August 5, 2004

MAY AS WELL FOLLOW A REVOLUTIONARY IF YOU'RE PURSUING REVOLUTION:

Careful what you Bush for (Spengler, 8/03/04, Asia Times)

Replacing the commander-in-chief in the midst of war is something Americans never have done, although Abraham Lincoln had some sleepless nights before the 1864 elections. Americans want a war, and will choose the war party in the end, however they may chastise the president for his numerous errors. As in war, in politics as well, the threat is mightier than the execution. Poor results in the opinion polls are a warning to the president, not repudiation.

Bush opened Pandora's box a year ago, and not even Kerry proposes to shut it. In this case Pandora's box better resembles a nested set of Russian dolls. Open one, and a bevy of demons flies out, forcing you to open the next one, and so forth. Dubya will be the president who led the US into a world civilizational war, although it is more precise to say that civilizational war led the US into it. Many will be the night during his second term that Bush will wish he were still in Texas, and still drunk.

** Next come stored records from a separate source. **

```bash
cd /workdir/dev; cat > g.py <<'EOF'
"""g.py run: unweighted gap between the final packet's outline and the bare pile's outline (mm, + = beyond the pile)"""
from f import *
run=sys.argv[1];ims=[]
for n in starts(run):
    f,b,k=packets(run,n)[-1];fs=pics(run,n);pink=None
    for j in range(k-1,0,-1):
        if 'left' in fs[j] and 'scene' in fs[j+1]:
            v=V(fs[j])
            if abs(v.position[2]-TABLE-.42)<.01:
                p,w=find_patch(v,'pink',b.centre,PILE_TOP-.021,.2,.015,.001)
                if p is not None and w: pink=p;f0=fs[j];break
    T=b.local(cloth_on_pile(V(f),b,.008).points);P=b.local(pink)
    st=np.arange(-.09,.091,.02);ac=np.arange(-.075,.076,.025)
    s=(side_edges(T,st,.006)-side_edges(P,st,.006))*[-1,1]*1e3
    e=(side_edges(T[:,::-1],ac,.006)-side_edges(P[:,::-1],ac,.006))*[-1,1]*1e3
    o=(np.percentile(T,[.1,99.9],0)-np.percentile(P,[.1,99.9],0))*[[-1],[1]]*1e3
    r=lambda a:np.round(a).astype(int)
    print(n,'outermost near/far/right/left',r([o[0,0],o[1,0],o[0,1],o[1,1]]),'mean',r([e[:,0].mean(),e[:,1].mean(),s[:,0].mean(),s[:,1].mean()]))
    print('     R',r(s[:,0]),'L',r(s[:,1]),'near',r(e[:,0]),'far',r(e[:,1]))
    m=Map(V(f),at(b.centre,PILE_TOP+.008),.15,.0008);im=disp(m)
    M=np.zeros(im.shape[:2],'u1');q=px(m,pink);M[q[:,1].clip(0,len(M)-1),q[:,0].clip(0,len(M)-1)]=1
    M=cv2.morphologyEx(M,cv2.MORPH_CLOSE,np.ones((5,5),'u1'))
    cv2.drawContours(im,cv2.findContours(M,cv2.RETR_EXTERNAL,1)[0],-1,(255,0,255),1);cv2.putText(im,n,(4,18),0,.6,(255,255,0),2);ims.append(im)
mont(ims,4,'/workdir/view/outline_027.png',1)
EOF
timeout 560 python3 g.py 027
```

In his own unassuming fashion, Bush is a world-historical figure in Georg Hegel's sense of the term - never mind that he does not know who Hegel was. A more thoughtful man would recoil in horror at the choices before him and fade into paralysis, like the unfortunate president James Buchanan in 1859. World War I was declared by elderly statesmen who had spent their entire careers (since the 1878 Treaty of Berlin) avoiding a European war. By delaying until the Central and Allied powers had sorted themselves out into two equally matched entities, they ensured that the outcome of war would be the mutual destruction of all the combatants.

World War I could not be forever delayed, though. With its declining population, France stood one generation away from helplessness at the hands of the German Empire; with its rapid industrialization, Russia stood one generation away from military parity with Germany. By analogy, if Washington were to sit on its hands until Iran, Pakistan and other Islamic states developed nuclear weapons, the inevitable future conflict would be ruinous beyond imagination. Europe's demographic collapse and the replacement of European Christians by Middle Eastern and North African Muslims present an even deadlier long-term threat.

Washington will choose preemptive war. Narrow-minded but principled, trusting no one's judgment but his own, petty and ruthless, George W Bush is the man of the hour. The Weltgeist will give him a second term.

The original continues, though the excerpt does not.